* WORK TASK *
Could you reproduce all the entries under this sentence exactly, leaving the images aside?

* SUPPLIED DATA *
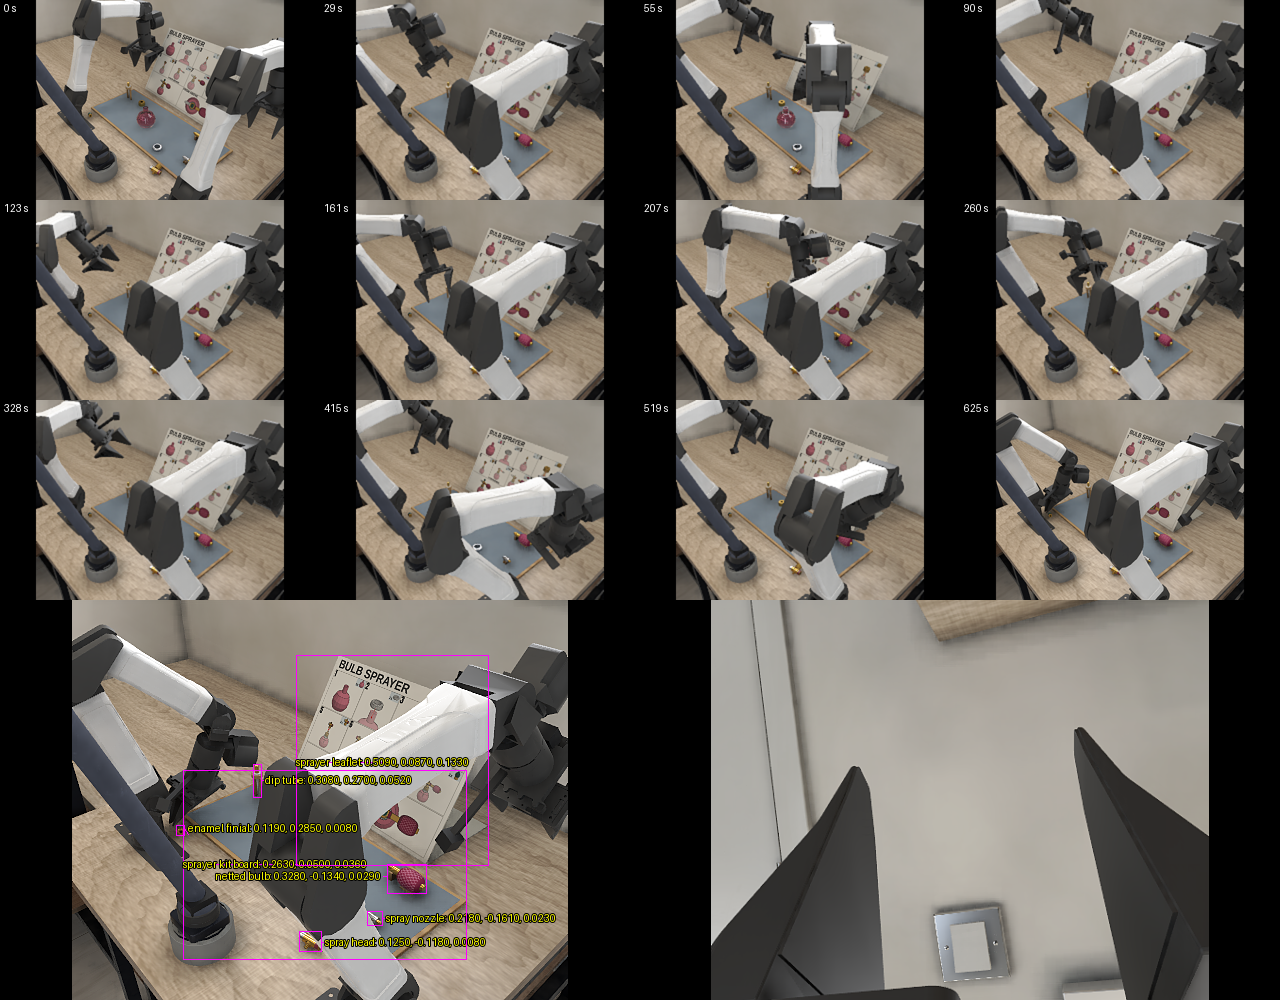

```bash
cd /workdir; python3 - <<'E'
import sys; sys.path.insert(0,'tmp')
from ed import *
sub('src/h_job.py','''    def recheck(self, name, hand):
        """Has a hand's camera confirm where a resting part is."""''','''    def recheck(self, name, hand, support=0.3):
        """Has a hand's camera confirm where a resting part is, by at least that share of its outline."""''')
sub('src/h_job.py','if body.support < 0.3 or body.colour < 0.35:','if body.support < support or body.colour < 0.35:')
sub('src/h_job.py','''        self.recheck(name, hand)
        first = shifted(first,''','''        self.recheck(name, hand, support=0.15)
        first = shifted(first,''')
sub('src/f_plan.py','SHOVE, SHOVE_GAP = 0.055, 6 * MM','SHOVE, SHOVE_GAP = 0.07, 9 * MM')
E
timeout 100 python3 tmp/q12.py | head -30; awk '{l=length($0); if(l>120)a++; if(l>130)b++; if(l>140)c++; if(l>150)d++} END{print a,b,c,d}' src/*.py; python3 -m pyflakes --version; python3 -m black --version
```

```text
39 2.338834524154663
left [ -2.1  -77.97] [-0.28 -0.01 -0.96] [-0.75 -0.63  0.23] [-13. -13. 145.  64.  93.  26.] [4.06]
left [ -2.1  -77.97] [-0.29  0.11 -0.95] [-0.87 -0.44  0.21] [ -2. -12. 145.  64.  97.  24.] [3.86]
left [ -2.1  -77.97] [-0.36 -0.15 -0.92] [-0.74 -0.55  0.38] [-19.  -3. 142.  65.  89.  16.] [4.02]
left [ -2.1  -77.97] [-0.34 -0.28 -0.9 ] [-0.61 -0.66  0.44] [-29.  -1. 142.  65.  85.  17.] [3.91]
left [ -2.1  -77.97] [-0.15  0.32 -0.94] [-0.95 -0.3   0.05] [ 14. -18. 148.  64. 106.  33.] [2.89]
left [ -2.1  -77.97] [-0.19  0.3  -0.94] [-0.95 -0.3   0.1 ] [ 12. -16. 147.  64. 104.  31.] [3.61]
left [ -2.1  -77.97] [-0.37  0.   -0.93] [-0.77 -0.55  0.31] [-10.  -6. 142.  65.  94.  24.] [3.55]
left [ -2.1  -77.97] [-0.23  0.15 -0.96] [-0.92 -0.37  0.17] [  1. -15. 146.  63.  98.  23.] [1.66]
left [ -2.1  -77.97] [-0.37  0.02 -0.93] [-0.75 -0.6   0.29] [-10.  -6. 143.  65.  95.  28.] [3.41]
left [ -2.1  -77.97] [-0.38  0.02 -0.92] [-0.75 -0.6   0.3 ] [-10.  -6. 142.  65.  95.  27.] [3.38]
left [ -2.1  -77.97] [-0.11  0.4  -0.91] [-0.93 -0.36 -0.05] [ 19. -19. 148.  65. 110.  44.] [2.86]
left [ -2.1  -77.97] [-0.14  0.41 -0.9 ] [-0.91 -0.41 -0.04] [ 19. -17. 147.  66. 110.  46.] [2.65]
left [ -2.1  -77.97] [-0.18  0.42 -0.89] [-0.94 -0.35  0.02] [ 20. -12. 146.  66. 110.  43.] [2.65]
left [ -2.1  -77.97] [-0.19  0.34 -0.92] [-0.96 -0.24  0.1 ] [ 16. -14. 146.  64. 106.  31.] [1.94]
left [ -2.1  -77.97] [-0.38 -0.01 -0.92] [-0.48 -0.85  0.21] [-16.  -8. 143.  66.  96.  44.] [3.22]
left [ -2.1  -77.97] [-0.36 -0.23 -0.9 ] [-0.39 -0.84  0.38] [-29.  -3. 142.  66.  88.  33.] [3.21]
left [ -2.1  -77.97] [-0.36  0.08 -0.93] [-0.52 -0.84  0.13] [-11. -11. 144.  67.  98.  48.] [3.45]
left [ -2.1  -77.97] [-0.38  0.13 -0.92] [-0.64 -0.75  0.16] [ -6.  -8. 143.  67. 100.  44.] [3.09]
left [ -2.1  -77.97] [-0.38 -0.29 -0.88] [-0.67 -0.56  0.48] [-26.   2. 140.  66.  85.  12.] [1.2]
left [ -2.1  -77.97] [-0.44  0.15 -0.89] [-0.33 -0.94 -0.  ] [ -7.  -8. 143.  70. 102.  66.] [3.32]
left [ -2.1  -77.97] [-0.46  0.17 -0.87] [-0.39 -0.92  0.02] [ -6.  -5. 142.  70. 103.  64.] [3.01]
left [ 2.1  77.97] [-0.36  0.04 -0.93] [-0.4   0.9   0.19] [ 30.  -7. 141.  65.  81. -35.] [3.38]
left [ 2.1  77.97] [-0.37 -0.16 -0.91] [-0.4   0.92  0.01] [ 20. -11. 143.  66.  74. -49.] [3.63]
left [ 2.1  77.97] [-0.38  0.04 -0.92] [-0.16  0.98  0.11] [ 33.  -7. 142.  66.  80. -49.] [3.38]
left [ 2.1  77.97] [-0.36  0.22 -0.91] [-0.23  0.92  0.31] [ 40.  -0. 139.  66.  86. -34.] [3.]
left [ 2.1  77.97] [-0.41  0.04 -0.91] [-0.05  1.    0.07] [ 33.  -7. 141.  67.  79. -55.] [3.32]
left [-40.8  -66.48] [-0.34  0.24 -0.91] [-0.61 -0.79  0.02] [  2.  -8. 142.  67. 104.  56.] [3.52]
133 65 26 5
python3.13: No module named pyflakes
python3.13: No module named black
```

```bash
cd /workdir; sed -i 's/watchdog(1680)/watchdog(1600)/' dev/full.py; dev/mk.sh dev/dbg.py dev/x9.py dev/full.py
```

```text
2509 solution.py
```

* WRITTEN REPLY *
```bash
cd /workdir; python3 - <<'E'
import sys; sys.path.insert(0,'tmp')
from ed import *
sub('src/h_job.py','''    def recheck(self, name, hand):
        """Has a hand's camera confirm where a resting part is."""''','''    def recheck(self, name, hand, support=0.3):
        """Has a hand's camera confirm where a resting part is, by at least that share of its outline."""''')
sub('src/h_job.py','if body.support < 0.3 or body.colour < 0.35:','if body.support < support or body.colour < 0.35:')
sub('src/h_job.py','''        self.recheck(name, hand)
        first = shifted(first,''','''        self.recheck(name, hand, support=0.15)
        first = shifted(first,''')
sub('src/f_plan.py','SHOVE, SHOVE_GAP = 0.055, 6 * MM','SHOVE, SHOVE_GAP = 0.07, 9 * MM')
E
timeout 100 python3 tmp/q12.py | head -30; awk '{l=length($0); if(l>120)a++; if(l>130)b++; if(l>140)c++; if(l>150)d++} END{print a,b,c,d}' src/*.py; python3 -m pyflakes --version; python3 -m black --version
```

```text
39 2.338834524154663
left [ -2.1  -77.97] [-0.28 -0.01 -0.96] [-0.75 -0.63  0.23] [-13. -13. 145.  64.  93.  26.] [4.06]
left [ -2.1  -77.97] [-0.29  0.11 -0.95] [-0.87 -0.44  0.21] [ -2. -12. 145.  64.  97.  24.] [3.86]
left [ -2.1  -77.97] [-0.36 -0.15 -0.92] [-0.74 -0.55  0.38] [-19.  -3. 142.  65.  89.  16.] [4.02]
left [ -2.1  -77.97] [-0.34 -0.28 -0.9 ] [-0.61 -0.66  0.44] [-29.  -1. 142.  65.  85.  17.] [3.91]
left [ -2.1  -77.97] [-0.15  0.32 -0.94] [-0.95 -0.3   0.05] [ 14. -18. 148.  64. 106.  33.] [2.89]
left [ -2.1  -77.97] [-0.19  0.3  -0.94] [-0.95 -0.3   0.1 ] [ 12. -16. 147.  64. 104.  31.] [3.61]
left [ -2.1  -77.97] [-0.37  0.   -0.93] [-0.77 -0.55  0.31] [-10.  -6. 142.  65.  94.  24.] [3.55]
left [ -2.1  -77.97] [-0.23  0.15 -0.96] [-0.92 -0.37  0.17] [  1. -15. 146.  63.  98.  23.] [1.66]
left [ -2.1  -77.97] [-0.37  0.02 -0.93] [-0.75 -0.6   0.29] [-10.  -6. 143.  65.  95.  28.] [3.41]
left [ -2.1  -77.97] [-0.38  0.02 -0.92] [-0.75 -0.6   0.3 ] [-10.  -6. 142.  65.  95.  27.] [3.38]
left [ -2.1  -77.97] [-0.11  0.4  -0.91] [-0.93 -0.36 -0.05] [ 19. -19. 148.  65. 110.  44.] [2.86]
left [ -2.1  -77.97] [-0.14  0.41 -0.9 ] [-0.91 -0.41 -0.04] [ 19. -17. 147.  66. 110.  46.] [2.65]
left [ -2.1  -77.97] [-0.18  0.42 -0.89] [-0.94 -0.35  0.02] [ 20. -12. 146.  66. 110.  43.] [2.65]
left [ -2.1  -77.97] [-0.19  0.34 -0.92] [-0.96 -0.24  0.1 ] [ 16. -14. 146.  64. 106.  31.] [1.94]
left [ -2.1  -77.97] [-0.38 -0.01 -0.92] [-0.48 -0.85  0.21] [-16.  -8. 143.  66.  96.  44.] [3.22]
left [ -2.1  -77.97] [-0.36 -0.23 -0.9 ] [-0.39 -0.84  0.38] [-29.  -3. 142.  66.  88.  33.] [3.21]
left [ -2.1  -77.97] [-0.36  0.08 -0.93] [-0.52 -0.84  0.13] [-11. -11. 144.  67.  98.  48.] [3.45]
left [ -2.1  -77.97] [-0.38  0.13 -0.92] [-0.64 -0.75  0.16] [ -6.  -8. 143.  67. 100.  44.] [3.09]
left [ -2.1  -77.97] [-0.38 -0.29 -0.88] [-0.67 -0.56  0.48] [-26.   2. 140.  66.  85.  12.] [1.2]
left [ -2.1  -77.97] [-0.44  0.15 -0.89] [-0.33 -0.94 -0.  ] [ -7.  -8. 143.  70. 102.  66.] [3.32]
left [ -2.1  -77.97] [-0.46  0.17 -0.87] [-0.39 -0.92  0.02] [ -6.  -5. 142.  70. 103.  64.] [3.01]
left [ 2.1  77.97] [-0.36  0.04 -0.93] [-0.4   0.9   0.19] [ 30.  -7. 141.  65.  81. -35.] [3.38]
left [ 2.1  77.97] [-0.37 -0.16 -0.91] [-0.4   0.92  0.01] [ 20. -11. 143.  66.  74. -49.] [3.63]
left [ 2.1  77.97] [-0.38  0.04 -0.92] [-0.16  0.98  0.11] [ 33.  -7. 142.  66.  80. -49.] [3.38]
left [ 2.1  77.97] [-0.36  0.22 -0.91] [-0.23  0.92  0.31] [ 40.  -0. 139.  66.  86. -34.] [3.]
left [ 2.1  77.97] [-0.41  0.04 -0.91] [-0.05  1.    0.07] [ 33.  -7. 141.  67.  79. -55.] [3.32]
left [-40.8  -66.48] [-0.34  0.24 -0.91] [-0.61 -0.79  0.02] [  2.  -8. 142.  67. 104.  56.] [3.52]
133 65 26 5
python3.13: No module named pyflakes
python3.13: No module named black
```

```bash
cd /workdir; sed -i 's/watchdog(1680)/watchdog(1600)/' dev/full.py; dev/mk.sh dev/dbg.py dev/x9.py dev/full.py
```

```text
2509 solution.py
```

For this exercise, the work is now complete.